Silly Melda! She is not looking. She doesn’t know there is a bear so close.

She glances around. The trees at the end of the harem garden are tangled, and black and white with snow, and the snow between is quite fresh and smooth. She sets off, planting her fur boots into the white coverlet one after the other. Counting. Melda cannot see her; the tree is between them.

One step, two step, three step, four.

The trees are close. She can see between them now, into the shadows. For a bear those shadows would be a good hiding place.

Roxelana stops. She turns her head and looks back with a dubious frown. Of course she cannot see her kalfa, because of the big tree. What she can see are her footprints in the snow, and for a moment she wonders how they got there, those footprints coming after her across the shrouded lawn. They have swerved from the big tree and chased after her, dark sockets running across the whiteness. They are headed right toward her. To where she is standing.

And before she can turn her head she knows that the bear is on the other side, in the shadows behind her. The little girl opens her mouth to scream, but nothing comes out.

She hears the kalfa calling, and sees herself running back toward the big tree, running too slowly, willing her face forward, with the footprints always just a step behind her.

She woke up, gasping, wide-eyed in the dark.

The quilt had slipped onto the floor: it made a shape in the dark, and Roxelana was cold and afraid and all alone.

114

In snow, Istanbul transformed itself from a city of half a million people into a fantastic forest running down to an icy shore: its domes were the earthworks of a vanished race of giants, its minarets gaunt boles of shattered trees, its roofs, blanketed under a rippling veneer of snow, terraced fields marked only by the arrowed tracks of birds and the dimpled pawprints of hungry cats. The rattle of porters’ barrows, the clatter of hooves, the usual hum of markets and muezzins and street hawkers were muffled. Some lanes were blocked; now and then great slides of snow would precipitate themselves from the roofs and land with a whump! on the street below.

Yashim glimpsed lamplight as he reached the water steps at Balat. He had left the valide in the care of two elderly eunuchs, who were to give her sips of lukewarm water whenever she awoke. Tulin had retired to the girls’ dormitory, taking her instrument with her. He had gone back down the stairs with the sound of Tulin’s flute blowing in his ears.

She played beautifully. She played, perhaps, as a consolation. But the music had needled him.

Lanterns hung from the mooring poles; two caiquejees were keeping warm by knocking ice from the base of the poles with the ends of their oars. Yashim had heard that the Golden Horn might freeze.

He stamped his feet and one of the caiquejees grabbed a lantern and swung it up.

“Fare, efendi?”

“Pera stairs,” he said. “How’s the ice?”

The man blew out his cheeks. He reached down into his caique and scattered the cushions, which had been piled up beneath a tarpaulin. “If it gets any thicker, I’ll carry you on my back,” he said cheerfully. “At your pleasure, efendi.”

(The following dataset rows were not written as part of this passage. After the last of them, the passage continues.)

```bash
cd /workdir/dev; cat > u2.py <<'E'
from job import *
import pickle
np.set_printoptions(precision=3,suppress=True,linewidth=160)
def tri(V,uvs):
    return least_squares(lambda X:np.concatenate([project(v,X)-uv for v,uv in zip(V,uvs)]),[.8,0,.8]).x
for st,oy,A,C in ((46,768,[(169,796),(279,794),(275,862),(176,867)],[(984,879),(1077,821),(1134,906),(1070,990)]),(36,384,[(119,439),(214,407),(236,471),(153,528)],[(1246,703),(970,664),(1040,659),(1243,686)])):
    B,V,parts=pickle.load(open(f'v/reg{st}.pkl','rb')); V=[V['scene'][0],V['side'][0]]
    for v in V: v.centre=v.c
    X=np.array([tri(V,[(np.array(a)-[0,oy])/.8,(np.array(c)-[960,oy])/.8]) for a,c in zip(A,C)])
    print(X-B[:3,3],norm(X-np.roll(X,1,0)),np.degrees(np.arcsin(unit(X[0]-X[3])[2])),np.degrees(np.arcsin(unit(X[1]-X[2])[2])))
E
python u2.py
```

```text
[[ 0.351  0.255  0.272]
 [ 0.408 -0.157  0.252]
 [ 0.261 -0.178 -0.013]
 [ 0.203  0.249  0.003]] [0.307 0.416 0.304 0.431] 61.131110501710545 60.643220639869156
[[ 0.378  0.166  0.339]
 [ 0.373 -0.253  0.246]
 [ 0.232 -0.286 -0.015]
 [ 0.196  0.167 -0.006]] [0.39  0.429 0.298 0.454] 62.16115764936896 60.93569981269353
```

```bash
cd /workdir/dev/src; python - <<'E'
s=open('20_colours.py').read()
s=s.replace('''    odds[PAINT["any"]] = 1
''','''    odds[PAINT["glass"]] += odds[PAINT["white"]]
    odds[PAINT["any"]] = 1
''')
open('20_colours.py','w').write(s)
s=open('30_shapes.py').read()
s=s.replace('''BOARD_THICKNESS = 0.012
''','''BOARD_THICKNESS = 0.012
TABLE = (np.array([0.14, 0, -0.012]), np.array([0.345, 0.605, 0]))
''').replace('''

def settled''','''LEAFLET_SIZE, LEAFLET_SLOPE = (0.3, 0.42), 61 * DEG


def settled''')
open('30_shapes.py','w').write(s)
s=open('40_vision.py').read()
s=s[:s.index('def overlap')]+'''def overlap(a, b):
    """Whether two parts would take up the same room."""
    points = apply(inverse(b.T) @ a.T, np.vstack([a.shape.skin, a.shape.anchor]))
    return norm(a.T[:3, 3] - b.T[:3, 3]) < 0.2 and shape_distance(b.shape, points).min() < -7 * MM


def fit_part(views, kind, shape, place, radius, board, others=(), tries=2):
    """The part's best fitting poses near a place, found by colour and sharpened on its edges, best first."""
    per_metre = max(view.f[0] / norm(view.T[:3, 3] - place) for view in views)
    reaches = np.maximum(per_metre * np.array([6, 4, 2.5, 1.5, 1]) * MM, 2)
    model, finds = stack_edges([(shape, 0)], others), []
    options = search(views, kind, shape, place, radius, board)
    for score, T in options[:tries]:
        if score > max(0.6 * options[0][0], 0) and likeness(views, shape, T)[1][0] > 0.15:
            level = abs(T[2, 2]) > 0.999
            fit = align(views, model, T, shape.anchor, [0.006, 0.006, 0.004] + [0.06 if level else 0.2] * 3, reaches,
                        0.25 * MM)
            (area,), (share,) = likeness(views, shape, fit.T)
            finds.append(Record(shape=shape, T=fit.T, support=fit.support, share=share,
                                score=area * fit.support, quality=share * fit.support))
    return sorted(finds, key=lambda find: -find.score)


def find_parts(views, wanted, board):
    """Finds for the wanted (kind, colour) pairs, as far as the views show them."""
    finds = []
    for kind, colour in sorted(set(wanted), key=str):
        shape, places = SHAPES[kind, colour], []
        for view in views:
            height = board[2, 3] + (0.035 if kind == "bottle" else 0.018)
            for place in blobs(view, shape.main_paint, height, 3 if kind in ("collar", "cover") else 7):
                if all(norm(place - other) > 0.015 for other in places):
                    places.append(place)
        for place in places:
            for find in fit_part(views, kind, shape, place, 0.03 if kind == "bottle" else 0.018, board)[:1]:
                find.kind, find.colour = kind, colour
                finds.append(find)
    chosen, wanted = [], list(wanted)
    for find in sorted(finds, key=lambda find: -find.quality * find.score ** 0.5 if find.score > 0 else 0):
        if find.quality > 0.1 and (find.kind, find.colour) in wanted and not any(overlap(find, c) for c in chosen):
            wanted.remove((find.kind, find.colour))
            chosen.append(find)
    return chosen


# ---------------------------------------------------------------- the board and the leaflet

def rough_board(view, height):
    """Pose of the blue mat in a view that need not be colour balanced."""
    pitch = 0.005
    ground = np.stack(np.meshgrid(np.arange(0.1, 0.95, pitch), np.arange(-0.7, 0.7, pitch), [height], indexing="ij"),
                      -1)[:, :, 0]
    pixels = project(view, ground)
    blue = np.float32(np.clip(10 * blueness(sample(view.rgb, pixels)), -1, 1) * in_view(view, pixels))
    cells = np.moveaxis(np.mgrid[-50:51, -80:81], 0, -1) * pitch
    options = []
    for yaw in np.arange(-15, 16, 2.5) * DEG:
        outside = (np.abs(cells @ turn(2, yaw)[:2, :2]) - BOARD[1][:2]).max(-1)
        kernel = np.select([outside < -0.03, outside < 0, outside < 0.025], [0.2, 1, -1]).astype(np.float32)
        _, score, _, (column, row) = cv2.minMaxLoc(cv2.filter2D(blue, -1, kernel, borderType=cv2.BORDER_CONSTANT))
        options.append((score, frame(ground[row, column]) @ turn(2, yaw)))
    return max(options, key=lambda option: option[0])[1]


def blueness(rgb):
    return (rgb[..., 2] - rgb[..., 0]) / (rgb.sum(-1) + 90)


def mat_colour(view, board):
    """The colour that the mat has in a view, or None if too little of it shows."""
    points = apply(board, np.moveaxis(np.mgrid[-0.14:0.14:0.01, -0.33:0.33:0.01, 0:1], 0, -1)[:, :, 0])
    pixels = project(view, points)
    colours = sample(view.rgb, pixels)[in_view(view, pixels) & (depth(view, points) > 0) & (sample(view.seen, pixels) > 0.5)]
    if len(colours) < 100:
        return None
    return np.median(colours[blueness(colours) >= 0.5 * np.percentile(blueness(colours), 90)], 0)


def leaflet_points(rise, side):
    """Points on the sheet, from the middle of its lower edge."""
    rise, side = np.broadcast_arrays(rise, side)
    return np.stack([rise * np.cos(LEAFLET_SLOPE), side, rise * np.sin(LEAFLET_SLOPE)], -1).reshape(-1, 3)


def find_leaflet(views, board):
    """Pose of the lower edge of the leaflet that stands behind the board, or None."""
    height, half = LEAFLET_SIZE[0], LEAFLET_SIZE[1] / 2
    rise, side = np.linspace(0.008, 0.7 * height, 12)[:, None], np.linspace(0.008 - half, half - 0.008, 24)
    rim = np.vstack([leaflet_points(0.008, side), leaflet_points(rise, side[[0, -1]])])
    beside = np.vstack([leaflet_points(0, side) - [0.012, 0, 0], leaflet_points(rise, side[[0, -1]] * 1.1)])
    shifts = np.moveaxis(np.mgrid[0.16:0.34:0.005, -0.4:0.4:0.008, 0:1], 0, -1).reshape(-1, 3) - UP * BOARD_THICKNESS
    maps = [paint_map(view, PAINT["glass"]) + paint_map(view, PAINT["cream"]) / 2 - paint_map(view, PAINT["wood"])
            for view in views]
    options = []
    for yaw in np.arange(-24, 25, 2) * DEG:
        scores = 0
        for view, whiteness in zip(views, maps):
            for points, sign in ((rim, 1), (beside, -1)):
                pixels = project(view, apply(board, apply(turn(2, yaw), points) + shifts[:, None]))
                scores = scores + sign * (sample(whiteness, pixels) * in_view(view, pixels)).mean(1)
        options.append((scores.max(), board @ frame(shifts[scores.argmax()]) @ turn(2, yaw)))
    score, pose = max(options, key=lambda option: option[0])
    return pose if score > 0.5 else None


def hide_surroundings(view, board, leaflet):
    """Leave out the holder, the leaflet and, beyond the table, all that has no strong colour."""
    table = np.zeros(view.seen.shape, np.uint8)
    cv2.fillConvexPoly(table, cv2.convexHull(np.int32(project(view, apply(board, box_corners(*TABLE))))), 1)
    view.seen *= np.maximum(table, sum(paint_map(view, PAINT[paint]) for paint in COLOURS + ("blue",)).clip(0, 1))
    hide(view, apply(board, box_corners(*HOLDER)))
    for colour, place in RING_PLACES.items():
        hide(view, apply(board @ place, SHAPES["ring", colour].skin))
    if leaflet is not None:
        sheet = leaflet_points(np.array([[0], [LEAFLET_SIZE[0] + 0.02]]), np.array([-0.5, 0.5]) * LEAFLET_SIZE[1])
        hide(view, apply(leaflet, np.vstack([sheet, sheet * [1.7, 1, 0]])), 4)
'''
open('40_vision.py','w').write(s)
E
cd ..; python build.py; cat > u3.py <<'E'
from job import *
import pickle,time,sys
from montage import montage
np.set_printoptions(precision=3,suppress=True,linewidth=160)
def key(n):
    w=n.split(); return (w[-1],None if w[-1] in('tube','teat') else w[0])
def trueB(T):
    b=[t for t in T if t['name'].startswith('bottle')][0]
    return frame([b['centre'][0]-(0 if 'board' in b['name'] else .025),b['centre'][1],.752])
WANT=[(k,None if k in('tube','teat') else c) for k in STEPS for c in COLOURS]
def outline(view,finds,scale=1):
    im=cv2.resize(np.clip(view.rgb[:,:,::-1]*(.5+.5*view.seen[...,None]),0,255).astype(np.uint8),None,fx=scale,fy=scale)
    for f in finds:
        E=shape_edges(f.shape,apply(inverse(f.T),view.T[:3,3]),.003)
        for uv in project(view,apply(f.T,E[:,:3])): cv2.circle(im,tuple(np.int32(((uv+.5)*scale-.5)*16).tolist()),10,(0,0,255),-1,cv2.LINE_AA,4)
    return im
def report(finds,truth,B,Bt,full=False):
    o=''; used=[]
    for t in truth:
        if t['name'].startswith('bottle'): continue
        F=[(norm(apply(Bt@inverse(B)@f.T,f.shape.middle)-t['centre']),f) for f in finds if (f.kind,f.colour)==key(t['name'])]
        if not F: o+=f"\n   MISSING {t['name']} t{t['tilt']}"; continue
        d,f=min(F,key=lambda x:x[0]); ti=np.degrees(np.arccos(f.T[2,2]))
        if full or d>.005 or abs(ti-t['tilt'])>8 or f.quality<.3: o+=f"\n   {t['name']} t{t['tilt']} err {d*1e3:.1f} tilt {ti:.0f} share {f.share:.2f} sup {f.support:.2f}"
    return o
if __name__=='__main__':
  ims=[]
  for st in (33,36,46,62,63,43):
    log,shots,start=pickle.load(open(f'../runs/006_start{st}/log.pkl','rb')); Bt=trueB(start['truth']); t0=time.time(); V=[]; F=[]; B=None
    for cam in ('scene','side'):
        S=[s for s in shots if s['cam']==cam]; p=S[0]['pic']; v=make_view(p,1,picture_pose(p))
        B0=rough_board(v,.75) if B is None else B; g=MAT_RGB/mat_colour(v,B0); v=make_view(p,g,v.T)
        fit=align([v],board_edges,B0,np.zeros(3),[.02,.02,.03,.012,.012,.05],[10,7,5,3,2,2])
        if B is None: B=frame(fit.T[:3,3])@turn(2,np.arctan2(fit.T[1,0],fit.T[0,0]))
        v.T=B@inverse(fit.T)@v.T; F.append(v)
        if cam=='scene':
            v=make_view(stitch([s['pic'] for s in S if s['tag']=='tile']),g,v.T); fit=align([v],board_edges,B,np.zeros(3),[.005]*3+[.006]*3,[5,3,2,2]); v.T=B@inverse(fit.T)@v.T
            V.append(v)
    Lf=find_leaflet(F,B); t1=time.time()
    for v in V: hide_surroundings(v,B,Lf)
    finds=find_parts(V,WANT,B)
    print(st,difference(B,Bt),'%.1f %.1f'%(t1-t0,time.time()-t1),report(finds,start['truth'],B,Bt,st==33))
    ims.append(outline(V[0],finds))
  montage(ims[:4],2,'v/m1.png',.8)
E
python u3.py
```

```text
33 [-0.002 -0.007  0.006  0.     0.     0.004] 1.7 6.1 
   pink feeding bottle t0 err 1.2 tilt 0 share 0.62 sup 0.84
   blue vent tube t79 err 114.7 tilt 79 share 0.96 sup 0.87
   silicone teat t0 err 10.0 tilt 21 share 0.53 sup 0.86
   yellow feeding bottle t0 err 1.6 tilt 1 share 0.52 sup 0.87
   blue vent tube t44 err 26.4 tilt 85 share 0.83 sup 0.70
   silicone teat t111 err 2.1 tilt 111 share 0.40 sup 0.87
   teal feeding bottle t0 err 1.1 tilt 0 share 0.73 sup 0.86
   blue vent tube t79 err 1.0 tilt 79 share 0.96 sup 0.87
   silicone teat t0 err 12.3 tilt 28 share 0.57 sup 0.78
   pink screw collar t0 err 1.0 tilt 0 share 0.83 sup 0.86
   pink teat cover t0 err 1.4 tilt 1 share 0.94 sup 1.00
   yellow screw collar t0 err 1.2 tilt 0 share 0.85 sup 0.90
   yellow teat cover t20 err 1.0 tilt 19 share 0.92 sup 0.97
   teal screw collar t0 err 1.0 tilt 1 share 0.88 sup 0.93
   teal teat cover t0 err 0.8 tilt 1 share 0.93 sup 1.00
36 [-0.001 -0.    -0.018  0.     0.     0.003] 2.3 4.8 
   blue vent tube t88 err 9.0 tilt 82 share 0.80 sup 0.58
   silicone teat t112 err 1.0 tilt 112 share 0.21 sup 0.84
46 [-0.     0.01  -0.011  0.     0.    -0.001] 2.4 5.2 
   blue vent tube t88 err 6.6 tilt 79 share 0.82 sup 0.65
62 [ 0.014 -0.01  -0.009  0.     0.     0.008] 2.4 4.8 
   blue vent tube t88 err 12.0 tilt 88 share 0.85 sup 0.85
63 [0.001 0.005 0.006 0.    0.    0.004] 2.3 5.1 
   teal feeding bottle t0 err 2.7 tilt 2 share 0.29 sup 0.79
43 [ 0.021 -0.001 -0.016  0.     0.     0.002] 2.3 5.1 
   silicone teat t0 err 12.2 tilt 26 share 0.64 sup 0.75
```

The boatman picked up the oars and with a deft flick of his arm sent the fragile craft racing into the deep, still waters of the Golden Horn. Overhead a few stars shone among the drifting clouds, and on either bank the snow showed pale against the hills. Something was alive in the back of Yashim’s mind; something that wanted to be remembered, but lurked there, shy of the glare of his thoughts as if it feared the eye.

The boatman set him down opposite the steps that climbed the hill to the Galata Tower. Yashim was relieved to find that they had been swept and even scattered with ashes. His breath cooled on his cheeks as he climbed, pausing now and then to admire the snowy hills of Istanbul. A dog, whimpering on its cold paws, slunk past in the shadows. Yashim skirted the shacks that had spilled out around the base of the tower, and pressed on up a sloping street to the Grande Rue.

At the Polish residency, someone-Marta, perhaps-had scraped a path across the frozen carriage sweep to the front steps. As he slithered on the ice, Yashim wondered if it might have been better to leave the snow.